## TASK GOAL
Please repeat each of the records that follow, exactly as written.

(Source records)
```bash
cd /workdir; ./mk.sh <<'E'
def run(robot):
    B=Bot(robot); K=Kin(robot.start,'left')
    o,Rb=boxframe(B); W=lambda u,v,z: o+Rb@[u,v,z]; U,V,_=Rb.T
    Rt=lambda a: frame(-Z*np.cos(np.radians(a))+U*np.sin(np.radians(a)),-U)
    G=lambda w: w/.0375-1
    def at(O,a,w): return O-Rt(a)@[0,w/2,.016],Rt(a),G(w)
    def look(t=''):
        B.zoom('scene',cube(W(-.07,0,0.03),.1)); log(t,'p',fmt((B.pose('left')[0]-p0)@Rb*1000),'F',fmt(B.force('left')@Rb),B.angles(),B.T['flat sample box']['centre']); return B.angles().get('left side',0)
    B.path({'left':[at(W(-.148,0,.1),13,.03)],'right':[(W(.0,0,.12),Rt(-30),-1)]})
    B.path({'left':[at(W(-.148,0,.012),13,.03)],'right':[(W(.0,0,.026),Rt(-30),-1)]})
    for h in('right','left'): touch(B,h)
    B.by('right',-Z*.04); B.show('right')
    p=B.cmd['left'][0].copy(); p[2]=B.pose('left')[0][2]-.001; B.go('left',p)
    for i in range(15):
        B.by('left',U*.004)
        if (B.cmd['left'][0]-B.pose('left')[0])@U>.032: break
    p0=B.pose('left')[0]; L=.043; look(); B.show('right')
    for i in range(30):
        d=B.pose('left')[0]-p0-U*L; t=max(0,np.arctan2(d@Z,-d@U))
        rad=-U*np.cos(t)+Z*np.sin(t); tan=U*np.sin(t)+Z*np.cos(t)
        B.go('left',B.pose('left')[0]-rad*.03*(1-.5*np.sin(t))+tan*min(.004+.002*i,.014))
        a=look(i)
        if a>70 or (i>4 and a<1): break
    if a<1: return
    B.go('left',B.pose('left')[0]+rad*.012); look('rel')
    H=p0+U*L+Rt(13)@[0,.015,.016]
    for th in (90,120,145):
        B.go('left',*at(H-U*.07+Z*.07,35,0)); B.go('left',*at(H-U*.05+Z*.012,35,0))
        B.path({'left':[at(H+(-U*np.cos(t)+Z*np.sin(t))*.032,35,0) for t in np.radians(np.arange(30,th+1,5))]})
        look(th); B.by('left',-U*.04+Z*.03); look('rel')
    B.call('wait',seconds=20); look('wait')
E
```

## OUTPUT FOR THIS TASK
```bash
cd /workdir; ./mk.sh <<'E'
def run(robot):
    B=Bot(robot); K=Kin(robot.start,'left')
    o,Rb=boxframe(B); W=lambda u,v,z: o+Rb@[u,v,z]; U,V,_=Rb.T
    Rt=lambda a: frame(-Z*np.cos(np.radians(a))+U*np.sin(np.radians(a)),-U)
    G=lambda w: w/.0375-1
    def at(O,a,w): return O-Rt(a)@[0,w/2,.016],Rt(a),G(w)
    def look(t=''):
        B.zoom('scene',cube(W(-.07,0,0.03),.1)); log(t,'p',fmt((B.pose('left')[0]-p0)@Rb*1000),'F',fmt(B.force('left')@Rb),B.angles(),B.T['flat sample box']['centre']); return B.angles().get('left side',0)
    B.path({'left':[at(W(-.148,0,.1),13,.03)],'right':[(W(.0,0,.12),Rt(-30),-1)]})
    B.path({'left':[at(W(-.148,0,.012),13,.03)],'right':[(W(.0,0,.026),Rt(-30),-1)]})
    for h in('right','left'): touch(B,h)
    B.by('right',-Z*.04); B.show('right')
    p=B.cmd['left'][0].copy(); p[2]=B.pose('left')[0][2]-.001; B.go('left',p)
    for i in range(15):
        B.by('left',U*.004)
        if (B.cmd['left'][0]-B.pose('left')[0])@U>.032: break
    p0=B.pose('left')[0]; L=.043; look(); B.show('right')
    for i in range(30):
        d=B.pose('left')[0]-p0-U*L; t=max(0,np.arctan2(d@Z,-d@U))
        rad=-U*np.cos(t)+Z*np.sin(t); tan=U*np.sin(t)+Z*np.cos(t)
        B.go('left',B.pose('left')[0]-rad*.03*(1-.5*np.sin(t))+tan*min(.004+.002*i,.014))
        a=look(i)
        if a>70 or (i>4 and a<1): break
    if a<1: return
    B.go('left',B.pose('left')[0]+rad*.012); look('rel')
    H=p0+U*L+Rt(13)@[0,.015,.016]
    for th in (90,120,145):
        B.go('left',*at(H-U*.07+Z*.07,35,0)); B.go('left',*at(H-U*.05+Z*.012,35,0))
        B.path({'left':[at(H+(-U*np.cos(t)+Z*np.sin(t))*.032,35,0) for t in np.radians(np.arange(30,th+1,5))]})
        look(th); B.by('left',-U*.04+Z*.03); look('rel')
    B.call('wait',seconds=20); look('wait')
E
```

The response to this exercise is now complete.